Virgin 737-8FE lines up on runway 34 at Melbourne Airport at sunrise
Virgin 737-8FE lines up on runway 34 at Melbourne Airport at sunrise (Victor Pody)

The Deputy Prime Minister, Michael McCormack, has defended the government help offered to Virgin Australia on the day it announced 3,000 job losses.

In a statement issued on Wednesday afternoon, Deputy PM McCormack outlined the various initiatives that were put in place but insisted the “market-led solution” would ensure the airline emerges in the “best position possible”.

The comments followed news hours earlier that Virgin Australia was planning to cut 3,000 jobs and axe the Tigerair brand.

“I am saddened to hear of today’s job losses announced by Virgin Australia and our first thoughts are with all Virgin employees, as well as their families and those businesses relying on them for their livelihoods,” said Deputy PM McCormack.

“We are living through a one-in-100-year event – the biggest challenge the aviation industry has ever faced.


“The Australian government has and will continue to support the industry through our various initiatives, which to date have seen more than $1.3 billion committed to maintaining operations across the sector and supporting jobs.

“This investment comes on top of the recently extended JobKeeper package, which continues to be available to Virgin employees at this time.

“We understand airlines have needed to make structural adjustments to ensure they can survive and ultimately thrive in the long term.”

The response came hours after a number of unions, including the TWU, spared Bain criticism but attacked the government for not doing more to help aviation.

“We urge the federal government to adopt a strategic plan for the sector so that the two-airline model can endure and that the companies which service them can stay in business,” said national secretary Michael Kaine. “The Victorian lockdown means aviation in Australia will remain on its knees well into next year.

“Other governments around the world are intervening in their aviation industries to help them plan for their futures.

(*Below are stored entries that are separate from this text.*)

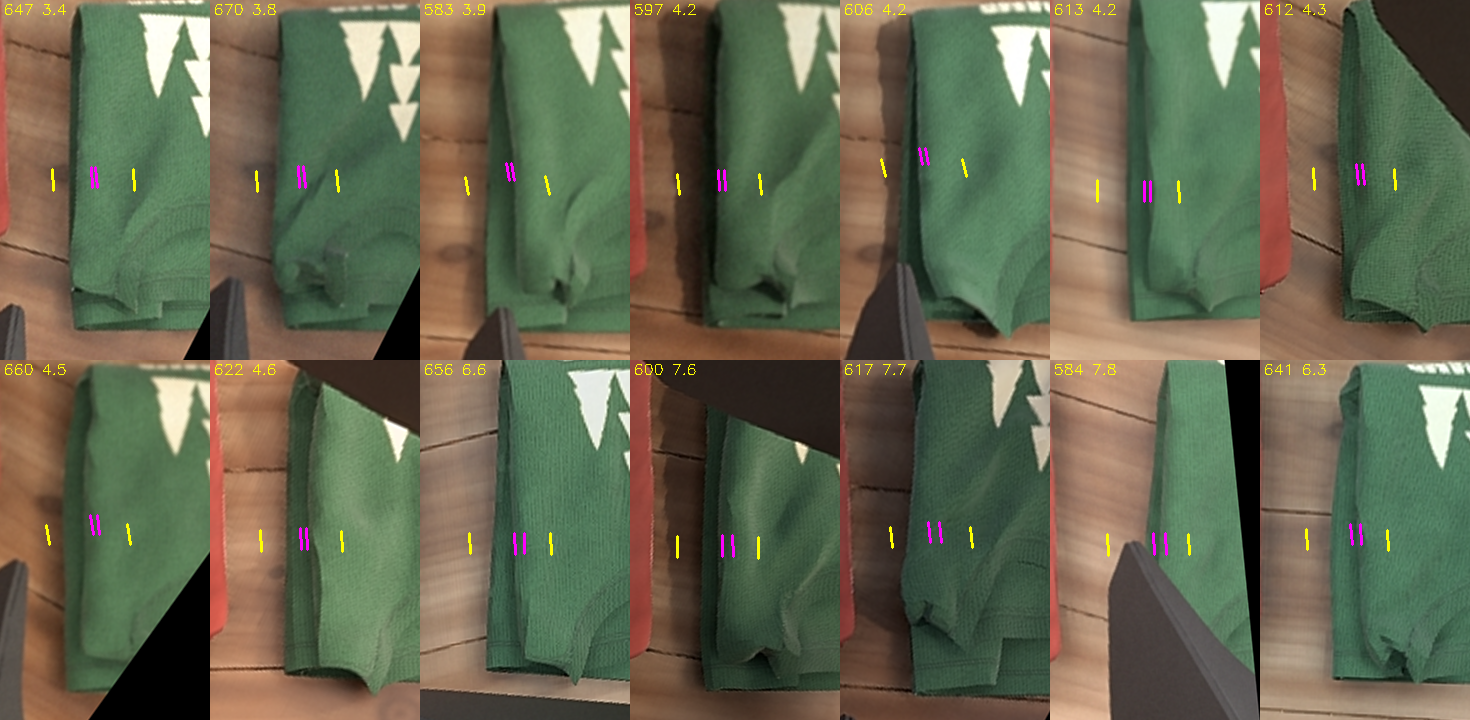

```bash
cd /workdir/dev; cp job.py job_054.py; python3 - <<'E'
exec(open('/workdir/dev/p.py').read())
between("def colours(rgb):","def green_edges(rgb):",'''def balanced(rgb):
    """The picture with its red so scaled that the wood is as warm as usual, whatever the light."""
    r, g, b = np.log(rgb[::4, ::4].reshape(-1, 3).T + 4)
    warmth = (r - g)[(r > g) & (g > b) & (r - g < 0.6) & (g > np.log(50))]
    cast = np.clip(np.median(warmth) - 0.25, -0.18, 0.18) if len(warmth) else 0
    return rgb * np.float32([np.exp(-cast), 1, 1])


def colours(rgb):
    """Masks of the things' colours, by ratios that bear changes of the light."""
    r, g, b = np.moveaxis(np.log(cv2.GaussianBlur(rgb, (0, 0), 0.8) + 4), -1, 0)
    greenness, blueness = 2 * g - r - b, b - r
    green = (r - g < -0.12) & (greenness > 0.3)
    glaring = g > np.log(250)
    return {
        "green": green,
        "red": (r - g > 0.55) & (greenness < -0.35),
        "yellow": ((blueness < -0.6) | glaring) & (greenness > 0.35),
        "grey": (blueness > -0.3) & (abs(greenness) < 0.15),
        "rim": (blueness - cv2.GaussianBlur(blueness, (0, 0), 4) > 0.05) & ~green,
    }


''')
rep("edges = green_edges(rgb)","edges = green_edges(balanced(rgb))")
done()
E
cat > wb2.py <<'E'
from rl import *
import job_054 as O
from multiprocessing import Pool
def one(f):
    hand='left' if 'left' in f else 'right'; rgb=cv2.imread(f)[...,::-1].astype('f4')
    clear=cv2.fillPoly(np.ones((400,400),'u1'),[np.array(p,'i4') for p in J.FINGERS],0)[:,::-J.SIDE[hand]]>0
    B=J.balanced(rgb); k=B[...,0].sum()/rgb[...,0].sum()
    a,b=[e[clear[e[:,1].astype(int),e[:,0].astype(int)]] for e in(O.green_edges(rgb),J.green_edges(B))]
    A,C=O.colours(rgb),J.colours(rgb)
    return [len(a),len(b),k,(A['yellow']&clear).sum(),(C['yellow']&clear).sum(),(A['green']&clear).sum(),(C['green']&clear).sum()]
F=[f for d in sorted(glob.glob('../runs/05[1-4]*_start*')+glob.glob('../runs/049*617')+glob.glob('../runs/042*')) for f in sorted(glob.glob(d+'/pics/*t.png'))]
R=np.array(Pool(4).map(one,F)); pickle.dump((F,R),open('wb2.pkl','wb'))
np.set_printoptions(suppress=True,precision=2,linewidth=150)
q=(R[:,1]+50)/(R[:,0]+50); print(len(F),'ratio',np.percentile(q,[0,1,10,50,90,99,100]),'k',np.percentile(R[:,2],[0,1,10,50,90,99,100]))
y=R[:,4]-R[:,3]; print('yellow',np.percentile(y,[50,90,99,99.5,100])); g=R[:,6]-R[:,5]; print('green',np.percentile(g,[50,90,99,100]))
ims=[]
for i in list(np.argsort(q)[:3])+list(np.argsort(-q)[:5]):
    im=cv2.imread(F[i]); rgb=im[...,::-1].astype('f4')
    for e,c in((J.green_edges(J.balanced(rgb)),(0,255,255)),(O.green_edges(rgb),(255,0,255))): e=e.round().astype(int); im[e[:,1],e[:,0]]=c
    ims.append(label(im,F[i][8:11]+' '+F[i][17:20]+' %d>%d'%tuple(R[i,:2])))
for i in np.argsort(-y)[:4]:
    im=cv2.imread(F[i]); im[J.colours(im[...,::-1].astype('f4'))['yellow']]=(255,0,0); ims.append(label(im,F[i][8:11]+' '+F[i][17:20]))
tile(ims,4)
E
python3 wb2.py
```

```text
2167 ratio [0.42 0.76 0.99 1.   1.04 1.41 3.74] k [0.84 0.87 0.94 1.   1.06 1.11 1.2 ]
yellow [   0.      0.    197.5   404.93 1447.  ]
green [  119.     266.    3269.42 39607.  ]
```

The federal government is failing the Australian aviation sector.”

Australian Aviation earlier reported that the bulk of the 3,000 likely job losses will come from those working in operation functions and corporate roles.

The airline also confirmed that consultation with unions will start today, and that voluntary redundancy and redeployment will be explored to try to retain as many jobs as possible.

“Our intention is to secure approximately 6,000 jobs when the market recovers with aspirations for up to 8,000 in the future,” said chief executive Paul Scurrah on Wednesday. “To those that leave the business, I want to thank them for the role they’ve played in making this a great airline.”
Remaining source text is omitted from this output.